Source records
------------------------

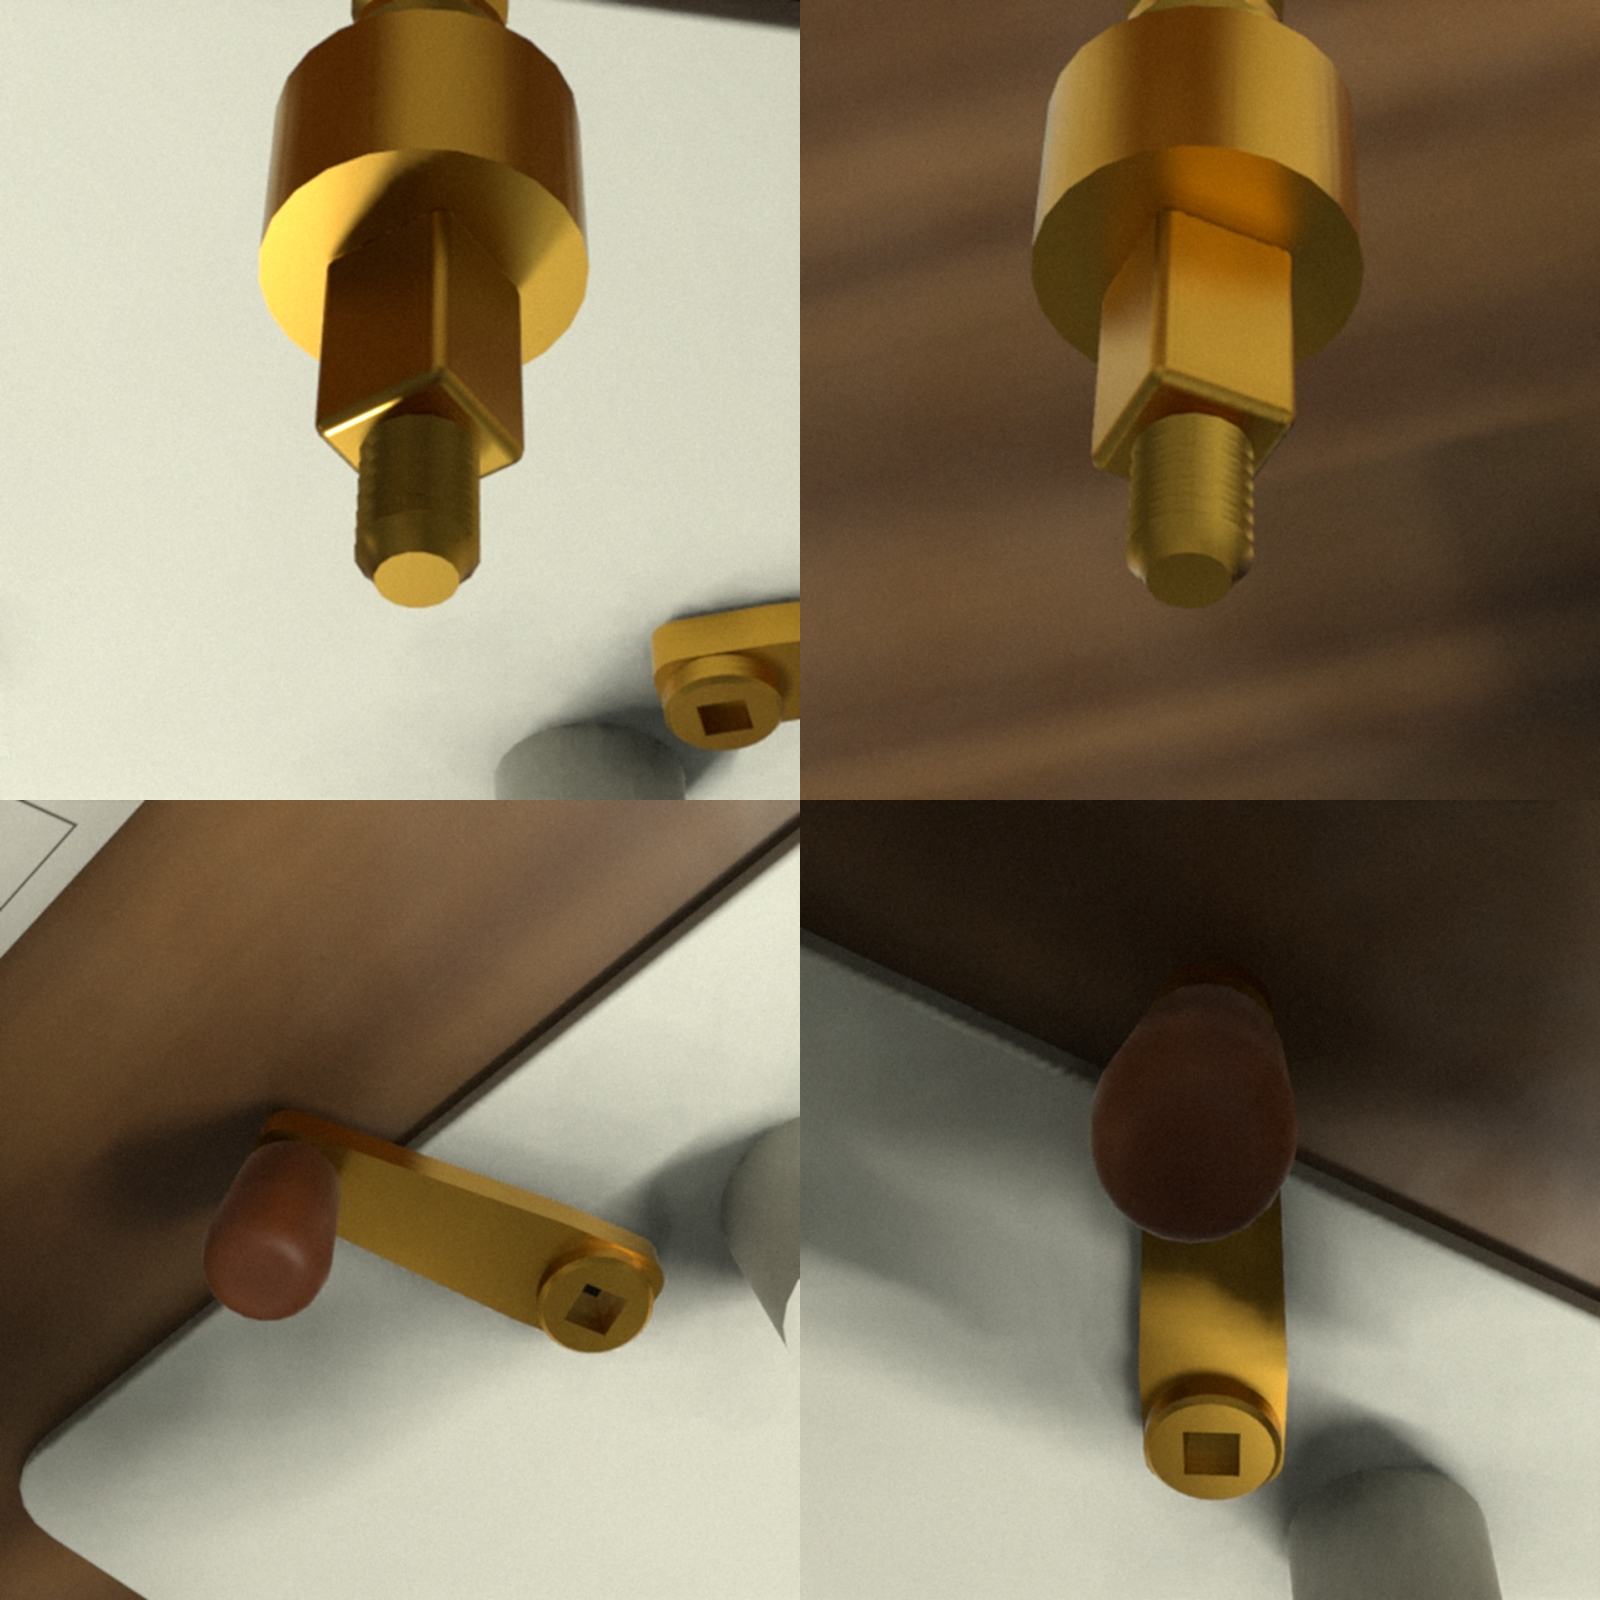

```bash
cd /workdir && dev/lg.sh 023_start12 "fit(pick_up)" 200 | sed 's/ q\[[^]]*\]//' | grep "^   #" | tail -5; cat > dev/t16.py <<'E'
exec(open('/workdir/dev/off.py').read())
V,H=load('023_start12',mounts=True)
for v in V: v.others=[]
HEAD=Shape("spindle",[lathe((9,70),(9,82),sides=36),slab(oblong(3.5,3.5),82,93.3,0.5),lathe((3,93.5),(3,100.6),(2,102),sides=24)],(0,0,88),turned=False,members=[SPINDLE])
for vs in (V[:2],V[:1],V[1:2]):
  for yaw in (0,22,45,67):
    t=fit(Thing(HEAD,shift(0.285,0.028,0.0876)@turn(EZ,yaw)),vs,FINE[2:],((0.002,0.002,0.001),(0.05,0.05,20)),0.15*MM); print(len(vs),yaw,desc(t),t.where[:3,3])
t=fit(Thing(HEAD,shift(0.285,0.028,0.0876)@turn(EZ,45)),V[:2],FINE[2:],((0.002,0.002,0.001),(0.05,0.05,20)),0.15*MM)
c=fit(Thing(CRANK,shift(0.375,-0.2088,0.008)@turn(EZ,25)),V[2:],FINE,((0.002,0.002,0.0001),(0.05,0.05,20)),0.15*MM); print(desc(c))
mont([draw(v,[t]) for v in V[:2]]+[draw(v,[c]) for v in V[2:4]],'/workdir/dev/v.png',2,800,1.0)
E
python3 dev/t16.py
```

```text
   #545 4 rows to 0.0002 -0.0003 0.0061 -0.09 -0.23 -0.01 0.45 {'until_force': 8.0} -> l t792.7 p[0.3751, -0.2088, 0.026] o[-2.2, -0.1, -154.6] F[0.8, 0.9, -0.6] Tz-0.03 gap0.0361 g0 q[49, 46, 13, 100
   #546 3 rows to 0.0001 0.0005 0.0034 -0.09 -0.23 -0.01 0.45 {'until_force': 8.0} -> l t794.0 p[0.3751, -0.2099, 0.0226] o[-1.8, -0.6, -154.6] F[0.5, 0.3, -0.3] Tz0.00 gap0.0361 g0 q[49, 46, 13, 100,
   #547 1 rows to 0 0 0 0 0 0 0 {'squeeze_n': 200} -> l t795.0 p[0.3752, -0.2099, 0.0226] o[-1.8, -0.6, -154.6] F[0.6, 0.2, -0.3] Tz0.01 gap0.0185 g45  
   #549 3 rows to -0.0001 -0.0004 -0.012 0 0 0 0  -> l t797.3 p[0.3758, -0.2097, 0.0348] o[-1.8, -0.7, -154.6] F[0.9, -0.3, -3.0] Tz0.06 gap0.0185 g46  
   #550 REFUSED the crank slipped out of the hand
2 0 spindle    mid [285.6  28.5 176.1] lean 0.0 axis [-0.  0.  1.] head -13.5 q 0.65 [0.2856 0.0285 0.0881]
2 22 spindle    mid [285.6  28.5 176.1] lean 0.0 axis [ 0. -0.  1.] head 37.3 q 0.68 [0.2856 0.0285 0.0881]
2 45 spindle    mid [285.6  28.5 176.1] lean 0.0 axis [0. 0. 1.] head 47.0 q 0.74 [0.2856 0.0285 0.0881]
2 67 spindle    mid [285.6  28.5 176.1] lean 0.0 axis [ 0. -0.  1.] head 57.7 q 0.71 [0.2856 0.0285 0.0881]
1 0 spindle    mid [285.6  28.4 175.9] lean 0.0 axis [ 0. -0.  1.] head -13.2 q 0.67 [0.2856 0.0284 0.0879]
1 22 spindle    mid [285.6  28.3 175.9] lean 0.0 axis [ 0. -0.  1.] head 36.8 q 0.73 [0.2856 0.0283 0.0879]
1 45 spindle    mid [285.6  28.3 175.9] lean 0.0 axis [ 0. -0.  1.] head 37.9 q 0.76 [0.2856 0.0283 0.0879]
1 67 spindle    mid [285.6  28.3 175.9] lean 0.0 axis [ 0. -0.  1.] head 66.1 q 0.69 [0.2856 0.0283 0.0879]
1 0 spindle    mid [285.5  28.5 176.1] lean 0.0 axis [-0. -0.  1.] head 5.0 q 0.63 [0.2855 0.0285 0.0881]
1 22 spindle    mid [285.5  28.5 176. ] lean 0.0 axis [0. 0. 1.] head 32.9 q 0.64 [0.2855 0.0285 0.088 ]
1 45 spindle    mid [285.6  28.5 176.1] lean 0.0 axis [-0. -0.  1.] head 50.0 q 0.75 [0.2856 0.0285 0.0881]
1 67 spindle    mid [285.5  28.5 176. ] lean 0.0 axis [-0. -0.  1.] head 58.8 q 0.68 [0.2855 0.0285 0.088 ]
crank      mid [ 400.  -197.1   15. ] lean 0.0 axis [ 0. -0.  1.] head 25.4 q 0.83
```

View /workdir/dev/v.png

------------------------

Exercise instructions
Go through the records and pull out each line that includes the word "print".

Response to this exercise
    t=fit(Thing(HEAD,shift(0.285,0.028,0.0876)@turn(EZ,yaw)),vs,FINE[2:],((0.002,0.002,0.001),(0.05,0.05,20)),0.15*MM); print(len(vs),yaw,desc(t),t.where[:3,3])
c=fit(Thing(CRANK,shift(0.375,-0.2088,0.008)@turn(EZ,25)),V[2:],FINE,((0.002,0.002,0.0001),(0.05,0.05,20)),0.15*MM); print(desc(c))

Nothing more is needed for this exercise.